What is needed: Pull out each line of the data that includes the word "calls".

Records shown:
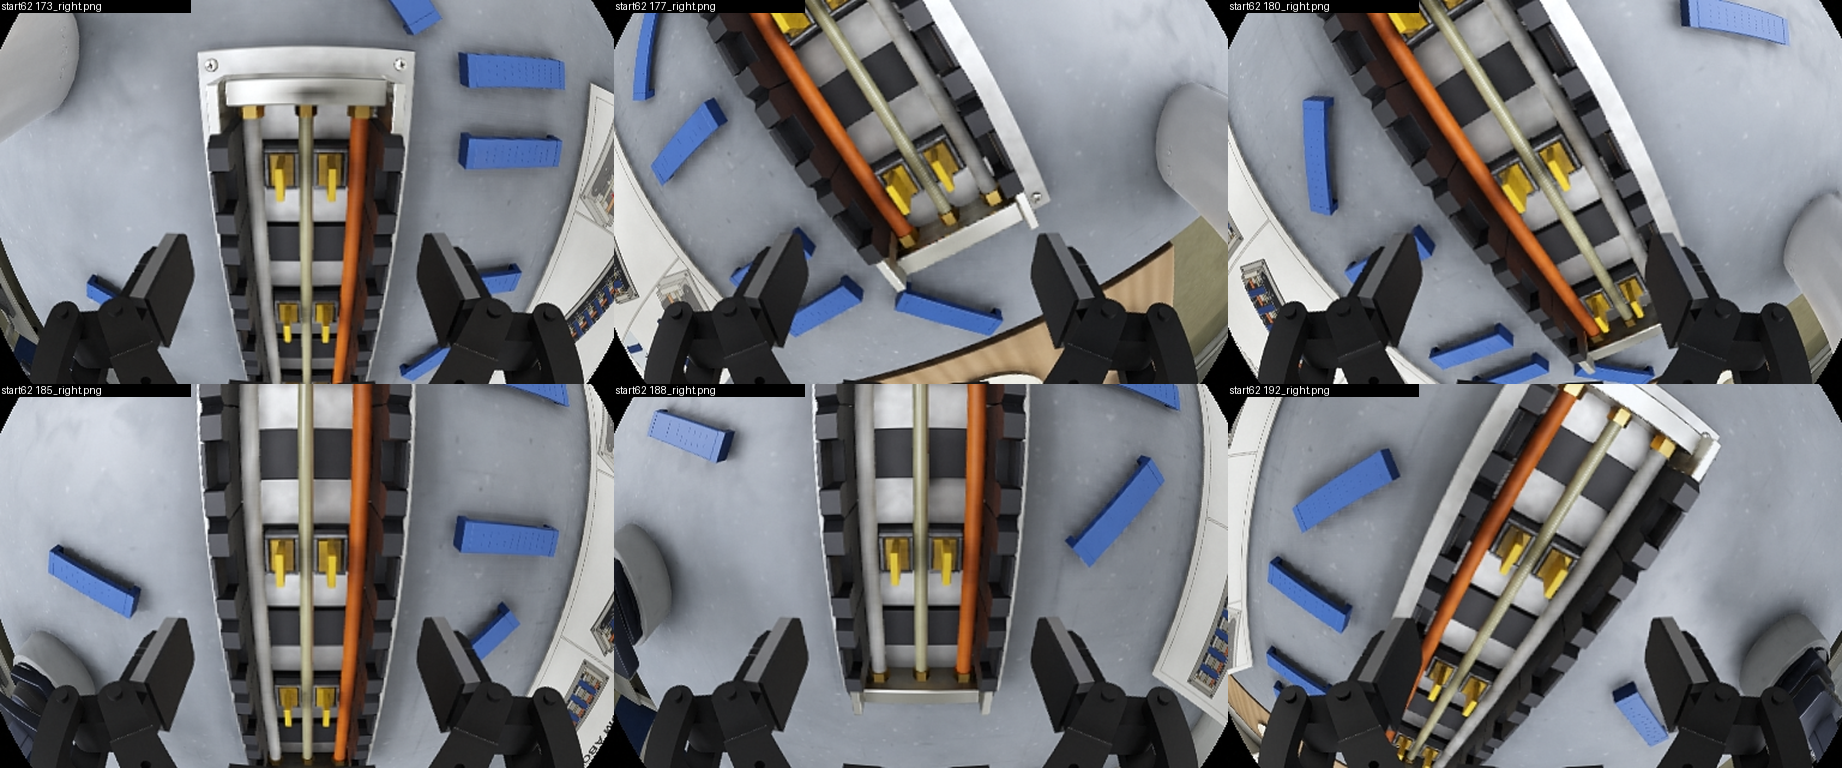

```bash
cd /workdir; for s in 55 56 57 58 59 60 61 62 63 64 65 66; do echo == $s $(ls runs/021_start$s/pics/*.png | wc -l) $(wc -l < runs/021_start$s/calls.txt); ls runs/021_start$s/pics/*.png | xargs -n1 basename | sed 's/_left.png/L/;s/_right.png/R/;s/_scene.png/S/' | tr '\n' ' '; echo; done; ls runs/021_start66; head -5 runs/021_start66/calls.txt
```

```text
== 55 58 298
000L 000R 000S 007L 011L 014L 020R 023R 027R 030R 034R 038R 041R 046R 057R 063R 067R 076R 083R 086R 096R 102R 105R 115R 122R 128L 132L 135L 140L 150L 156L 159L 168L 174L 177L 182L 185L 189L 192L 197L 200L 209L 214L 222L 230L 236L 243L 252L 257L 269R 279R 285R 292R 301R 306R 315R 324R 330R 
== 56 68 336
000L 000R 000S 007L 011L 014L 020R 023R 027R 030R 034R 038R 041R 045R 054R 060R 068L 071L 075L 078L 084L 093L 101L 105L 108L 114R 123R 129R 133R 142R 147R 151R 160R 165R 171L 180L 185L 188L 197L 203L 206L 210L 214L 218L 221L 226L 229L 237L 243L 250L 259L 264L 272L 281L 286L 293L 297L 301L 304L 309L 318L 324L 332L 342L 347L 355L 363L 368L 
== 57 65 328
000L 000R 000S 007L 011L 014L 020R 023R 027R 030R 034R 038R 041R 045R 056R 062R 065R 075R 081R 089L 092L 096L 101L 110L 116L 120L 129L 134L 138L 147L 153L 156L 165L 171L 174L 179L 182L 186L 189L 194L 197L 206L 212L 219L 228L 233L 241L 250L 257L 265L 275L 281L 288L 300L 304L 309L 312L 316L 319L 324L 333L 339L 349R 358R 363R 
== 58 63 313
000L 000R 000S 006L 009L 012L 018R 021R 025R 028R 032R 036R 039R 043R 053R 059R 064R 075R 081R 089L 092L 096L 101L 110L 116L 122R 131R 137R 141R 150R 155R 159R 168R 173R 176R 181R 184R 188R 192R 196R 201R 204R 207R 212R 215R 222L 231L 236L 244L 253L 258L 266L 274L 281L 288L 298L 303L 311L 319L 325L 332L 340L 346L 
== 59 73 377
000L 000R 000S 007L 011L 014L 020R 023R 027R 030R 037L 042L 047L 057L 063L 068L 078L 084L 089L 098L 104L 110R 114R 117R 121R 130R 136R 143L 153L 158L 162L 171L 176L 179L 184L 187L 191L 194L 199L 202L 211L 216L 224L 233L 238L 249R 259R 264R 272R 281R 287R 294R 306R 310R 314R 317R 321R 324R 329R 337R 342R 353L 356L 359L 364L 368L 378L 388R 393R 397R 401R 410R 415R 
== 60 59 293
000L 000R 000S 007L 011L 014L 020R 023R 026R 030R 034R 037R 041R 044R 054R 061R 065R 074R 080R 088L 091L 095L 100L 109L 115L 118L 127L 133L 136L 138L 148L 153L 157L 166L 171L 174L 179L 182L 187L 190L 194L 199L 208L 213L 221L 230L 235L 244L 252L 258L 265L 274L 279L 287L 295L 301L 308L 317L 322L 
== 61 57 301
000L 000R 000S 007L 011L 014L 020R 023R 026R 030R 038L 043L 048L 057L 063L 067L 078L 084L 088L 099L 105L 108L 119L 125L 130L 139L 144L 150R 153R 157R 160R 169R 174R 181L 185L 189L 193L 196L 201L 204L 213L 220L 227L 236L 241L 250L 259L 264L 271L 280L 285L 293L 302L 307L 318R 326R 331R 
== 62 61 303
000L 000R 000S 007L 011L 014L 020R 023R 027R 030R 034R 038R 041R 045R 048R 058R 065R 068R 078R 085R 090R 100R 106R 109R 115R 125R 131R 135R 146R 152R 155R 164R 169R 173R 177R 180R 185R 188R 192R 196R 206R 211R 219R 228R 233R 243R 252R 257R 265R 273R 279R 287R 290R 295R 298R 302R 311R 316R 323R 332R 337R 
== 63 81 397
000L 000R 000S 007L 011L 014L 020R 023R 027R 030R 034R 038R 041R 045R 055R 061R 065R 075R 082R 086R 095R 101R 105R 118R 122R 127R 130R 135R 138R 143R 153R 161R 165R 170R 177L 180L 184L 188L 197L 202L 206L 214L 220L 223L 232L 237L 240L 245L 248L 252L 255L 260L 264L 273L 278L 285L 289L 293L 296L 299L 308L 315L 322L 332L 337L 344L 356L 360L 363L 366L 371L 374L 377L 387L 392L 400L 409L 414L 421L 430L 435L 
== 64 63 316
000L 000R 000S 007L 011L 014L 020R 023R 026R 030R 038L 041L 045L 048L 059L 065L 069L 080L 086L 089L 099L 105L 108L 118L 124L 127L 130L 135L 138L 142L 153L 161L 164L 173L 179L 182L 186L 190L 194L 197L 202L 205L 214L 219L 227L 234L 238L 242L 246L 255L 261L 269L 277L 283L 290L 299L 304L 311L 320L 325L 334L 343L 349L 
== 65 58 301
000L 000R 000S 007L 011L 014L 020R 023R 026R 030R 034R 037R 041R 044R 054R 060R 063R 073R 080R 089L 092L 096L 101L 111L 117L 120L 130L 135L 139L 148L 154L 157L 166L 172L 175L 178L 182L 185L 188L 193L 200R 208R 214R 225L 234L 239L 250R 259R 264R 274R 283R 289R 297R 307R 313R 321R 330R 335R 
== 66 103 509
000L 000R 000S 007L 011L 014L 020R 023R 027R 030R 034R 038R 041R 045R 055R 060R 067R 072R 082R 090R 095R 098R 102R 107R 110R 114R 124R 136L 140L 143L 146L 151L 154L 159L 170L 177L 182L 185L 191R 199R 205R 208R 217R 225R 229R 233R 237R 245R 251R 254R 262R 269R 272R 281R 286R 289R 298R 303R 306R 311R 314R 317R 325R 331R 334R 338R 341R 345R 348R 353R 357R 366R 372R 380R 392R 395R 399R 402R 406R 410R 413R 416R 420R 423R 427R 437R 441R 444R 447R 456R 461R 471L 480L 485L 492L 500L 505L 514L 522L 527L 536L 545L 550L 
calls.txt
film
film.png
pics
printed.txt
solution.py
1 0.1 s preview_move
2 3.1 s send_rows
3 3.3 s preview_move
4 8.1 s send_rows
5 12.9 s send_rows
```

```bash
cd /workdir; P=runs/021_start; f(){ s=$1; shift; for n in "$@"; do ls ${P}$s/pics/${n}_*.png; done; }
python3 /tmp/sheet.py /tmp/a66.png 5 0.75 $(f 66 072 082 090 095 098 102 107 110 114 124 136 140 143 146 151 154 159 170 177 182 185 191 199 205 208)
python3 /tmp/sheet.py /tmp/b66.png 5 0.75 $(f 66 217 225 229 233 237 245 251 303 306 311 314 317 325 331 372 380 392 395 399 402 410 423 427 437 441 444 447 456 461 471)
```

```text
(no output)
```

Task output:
cd /workdir; for s in 55 56 57 58 59 60 61 62 63 64 65 66; do echo == $s $(ls runs/021_start$s/pics/*.png | wc -l) $(wc -l < runs/021_start$s/calls.txt); ls runs/021_start$s/pics/*.png | xargs -n1 basename | sed 's/_left.png/L/;s/_right.png/R/;s/_scene.png/S/' | tr '\n' ' '; echo; done; ls runs/021_start66; head -5 runs/021_start66/calls.txt
calls.txt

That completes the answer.